Grateful to be going alone into an enemy city. I’m mad.

And then they were out. Some of the men were dusty. One, a seven-footer named Phyros, was dabbing his head, which was bleeding freely from smacking it on the roof of the tunnel. They slapped off the dust from their faded blue shirts—the closest thing to a uniform the Blue Bastards had—and bound a bandage quickly around Phyros’s head.

“Follow me,” Phips Navid said. He was a cousin of Payam Navid, the gorgeous magister Liv and every other girl at the Chromeria had half loved. Phips had grown up in Ru, though his father and older brothers and uncles had all been hanged after the Prisms’ War. He’d been twelve years old, and narrowly avoided the noose himself.

They jogged through the streets. Near the wall, because of the dread hex, there was no one at all out. But soon they jogged past some soldiers, who merely nodded at them. They swung one block wide to avoid a troop of the Blue Bastards—only the top few commanders of the mercenaries knew their plan. Any underlings who saw them would ask what they were doing.

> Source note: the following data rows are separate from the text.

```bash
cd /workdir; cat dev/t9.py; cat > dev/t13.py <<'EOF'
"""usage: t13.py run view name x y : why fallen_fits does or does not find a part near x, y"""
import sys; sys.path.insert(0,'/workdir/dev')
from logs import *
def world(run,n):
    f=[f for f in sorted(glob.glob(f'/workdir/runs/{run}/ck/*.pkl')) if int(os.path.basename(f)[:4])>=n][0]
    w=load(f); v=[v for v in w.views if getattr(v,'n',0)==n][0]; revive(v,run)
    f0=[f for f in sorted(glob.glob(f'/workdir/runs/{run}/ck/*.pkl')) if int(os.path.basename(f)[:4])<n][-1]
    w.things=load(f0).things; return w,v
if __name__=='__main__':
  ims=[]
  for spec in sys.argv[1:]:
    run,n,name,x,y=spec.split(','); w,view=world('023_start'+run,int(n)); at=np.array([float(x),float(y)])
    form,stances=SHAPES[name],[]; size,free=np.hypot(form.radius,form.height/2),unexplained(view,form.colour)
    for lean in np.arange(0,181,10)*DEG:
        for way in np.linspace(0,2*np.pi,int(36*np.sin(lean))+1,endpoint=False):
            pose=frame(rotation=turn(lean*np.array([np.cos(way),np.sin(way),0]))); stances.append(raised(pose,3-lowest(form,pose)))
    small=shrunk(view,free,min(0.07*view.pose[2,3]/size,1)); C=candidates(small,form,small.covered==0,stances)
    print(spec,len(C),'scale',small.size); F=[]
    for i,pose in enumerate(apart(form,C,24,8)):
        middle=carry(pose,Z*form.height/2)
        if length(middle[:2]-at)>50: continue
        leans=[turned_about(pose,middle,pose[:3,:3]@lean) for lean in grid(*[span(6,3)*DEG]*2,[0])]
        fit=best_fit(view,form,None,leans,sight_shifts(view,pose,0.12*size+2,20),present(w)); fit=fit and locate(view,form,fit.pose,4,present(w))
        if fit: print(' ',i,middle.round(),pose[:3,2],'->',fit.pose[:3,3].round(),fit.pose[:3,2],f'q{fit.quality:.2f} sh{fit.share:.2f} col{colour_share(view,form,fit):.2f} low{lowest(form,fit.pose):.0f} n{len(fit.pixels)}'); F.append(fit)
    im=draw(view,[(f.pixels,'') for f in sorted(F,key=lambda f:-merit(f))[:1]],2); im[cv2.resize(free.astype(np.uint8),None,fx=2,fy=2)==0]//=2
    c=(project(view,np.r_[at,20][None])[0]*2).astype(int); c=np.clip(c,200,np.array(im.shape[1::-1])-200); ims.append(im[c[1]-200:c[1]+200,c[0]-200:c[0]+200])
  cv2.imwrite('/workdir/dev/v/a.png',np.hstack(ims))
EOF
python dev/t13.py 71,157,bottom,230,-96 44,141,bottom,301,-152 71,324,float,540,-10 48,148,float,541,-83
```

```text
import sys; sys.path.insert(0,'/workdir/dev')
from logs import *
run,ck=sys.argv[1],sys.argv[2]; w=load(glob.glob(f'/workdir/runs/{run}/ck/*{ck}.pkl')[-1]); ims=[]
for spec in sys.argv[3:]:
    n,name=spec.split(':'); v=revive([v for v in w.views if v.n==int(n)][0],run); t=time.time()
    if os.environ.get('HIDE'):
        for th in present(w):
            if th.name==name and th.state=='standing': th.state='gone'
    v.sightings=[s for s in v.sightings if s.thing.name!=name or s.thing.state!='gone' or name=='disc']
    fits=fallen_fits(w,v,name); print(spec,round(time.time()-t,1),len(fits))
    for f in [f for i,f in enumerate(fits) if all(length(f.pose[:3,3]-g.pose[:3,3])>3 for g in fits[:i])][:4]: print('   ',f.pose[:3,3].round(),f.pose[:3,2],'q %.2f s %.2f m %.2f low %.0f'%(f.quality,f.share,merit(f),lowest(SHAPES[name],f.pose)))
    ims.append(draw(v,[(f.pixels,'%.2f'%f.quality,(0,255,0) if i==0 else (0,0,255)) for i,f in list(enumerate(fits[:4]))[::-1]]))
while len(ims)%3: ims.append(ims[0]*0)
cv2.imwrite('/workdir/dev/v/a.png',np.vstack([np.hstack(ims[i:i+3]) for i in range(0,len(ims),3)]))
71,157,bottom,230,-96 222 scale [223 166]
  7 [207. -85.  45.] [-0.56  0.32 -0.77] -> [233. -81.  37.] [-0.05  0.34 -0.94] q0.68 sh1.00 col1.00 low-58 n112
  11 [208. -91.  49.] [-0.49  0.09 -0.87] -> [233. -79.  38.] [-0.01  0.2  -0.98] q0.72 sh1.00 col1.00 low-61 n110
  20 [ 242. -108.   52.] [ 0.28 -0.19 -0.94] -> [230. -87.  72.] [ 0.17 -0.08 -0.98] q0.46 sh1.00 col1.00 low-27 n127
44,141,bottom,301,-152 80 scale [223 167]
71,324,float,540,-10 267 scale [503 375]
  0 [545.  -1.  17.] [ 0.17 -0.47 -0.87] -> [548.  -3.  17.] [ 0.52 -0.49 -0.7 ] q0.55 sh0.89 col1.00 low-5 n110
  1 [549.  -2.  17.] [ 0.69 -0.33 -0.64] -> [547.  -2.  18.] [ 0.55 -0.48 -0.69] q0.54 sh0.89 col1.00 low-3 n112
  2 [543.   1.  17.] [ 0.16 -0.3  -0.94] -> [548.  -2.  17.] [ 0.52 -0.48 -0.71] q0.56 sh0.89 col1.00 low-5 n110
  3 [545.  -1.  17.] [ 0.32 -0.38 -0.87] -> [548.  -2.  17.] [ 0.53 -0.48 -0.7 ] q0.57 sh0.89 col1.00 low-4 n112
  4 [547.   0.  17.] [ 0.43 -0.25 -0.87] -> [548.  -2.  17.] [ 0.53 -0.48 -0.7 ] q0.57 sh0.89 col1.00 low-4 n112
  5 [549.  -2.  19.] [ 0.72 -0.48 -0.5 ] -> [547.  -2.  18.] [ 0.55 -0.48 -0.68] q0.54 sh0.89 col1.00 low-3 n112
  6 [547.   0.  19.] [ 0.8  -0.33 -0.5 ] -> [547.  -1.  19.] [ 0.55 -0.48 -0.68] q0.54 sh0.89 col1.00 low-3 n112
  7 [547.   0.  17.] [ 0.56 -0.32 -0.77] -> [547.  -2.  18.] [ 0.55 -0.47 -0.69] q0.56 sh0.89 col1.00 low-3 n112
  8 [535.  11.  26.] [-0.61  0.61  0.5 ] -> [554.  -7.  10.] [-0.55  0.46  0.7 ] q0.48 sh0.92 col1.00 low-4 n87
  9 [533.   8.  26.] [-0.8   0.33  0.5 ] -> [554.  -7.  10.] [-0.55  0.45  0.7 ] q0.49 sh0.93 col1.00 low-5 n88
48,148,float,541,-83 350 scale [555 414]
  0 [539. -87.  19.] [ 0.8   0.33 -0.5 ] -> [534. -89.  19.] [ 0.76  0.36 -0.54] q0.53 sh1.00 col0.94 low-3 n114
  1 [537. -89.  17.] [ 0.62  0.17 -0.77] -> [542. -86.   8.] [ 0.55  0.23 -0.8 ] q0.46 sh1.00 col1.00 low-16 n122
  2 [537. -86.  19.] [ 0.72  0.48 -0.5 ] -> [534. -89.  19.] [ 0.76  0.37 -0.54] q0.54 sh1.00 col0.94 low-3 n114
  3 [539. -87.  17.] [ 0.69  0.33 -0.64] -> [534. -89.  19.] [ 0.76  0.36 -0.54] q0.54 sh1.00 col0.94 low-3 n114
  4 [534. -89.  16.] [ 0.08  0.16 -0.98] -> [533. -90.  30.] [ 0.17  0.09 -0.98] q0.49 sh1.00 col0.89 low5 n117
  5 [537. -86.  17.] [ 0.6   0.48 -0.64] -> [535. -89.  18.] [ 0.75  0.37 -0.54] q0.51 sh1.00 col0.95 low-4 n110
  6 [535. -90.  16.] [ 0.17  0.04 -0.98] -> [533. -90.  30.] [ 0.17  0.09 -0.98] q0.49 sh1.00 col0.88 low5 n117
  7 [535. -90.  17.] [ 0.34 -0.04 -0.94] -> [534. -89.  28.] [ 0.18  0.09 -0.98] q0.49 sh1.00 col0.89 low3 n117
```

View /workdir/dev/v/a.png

Most of the city was untouched as yet by the war. The Color Prince wanted a new power base for his war, not another drain on his resources, so he’d had the trebuchets on the Red Cliffs concentrate their stones on a few neighborhoods, and the artillery batteries. There were whole markets and palaces that remained untouched. The buildings were whitewashed adobe with flat roofs that served as extra rooms, especially on hot nights, just as they did in Tyrea. But here there were far more palaces built around central courtyard gardens. Whatever damage had been inflicted on Ru during the Prisms’ War had long ago been scrubbed away by their wealth.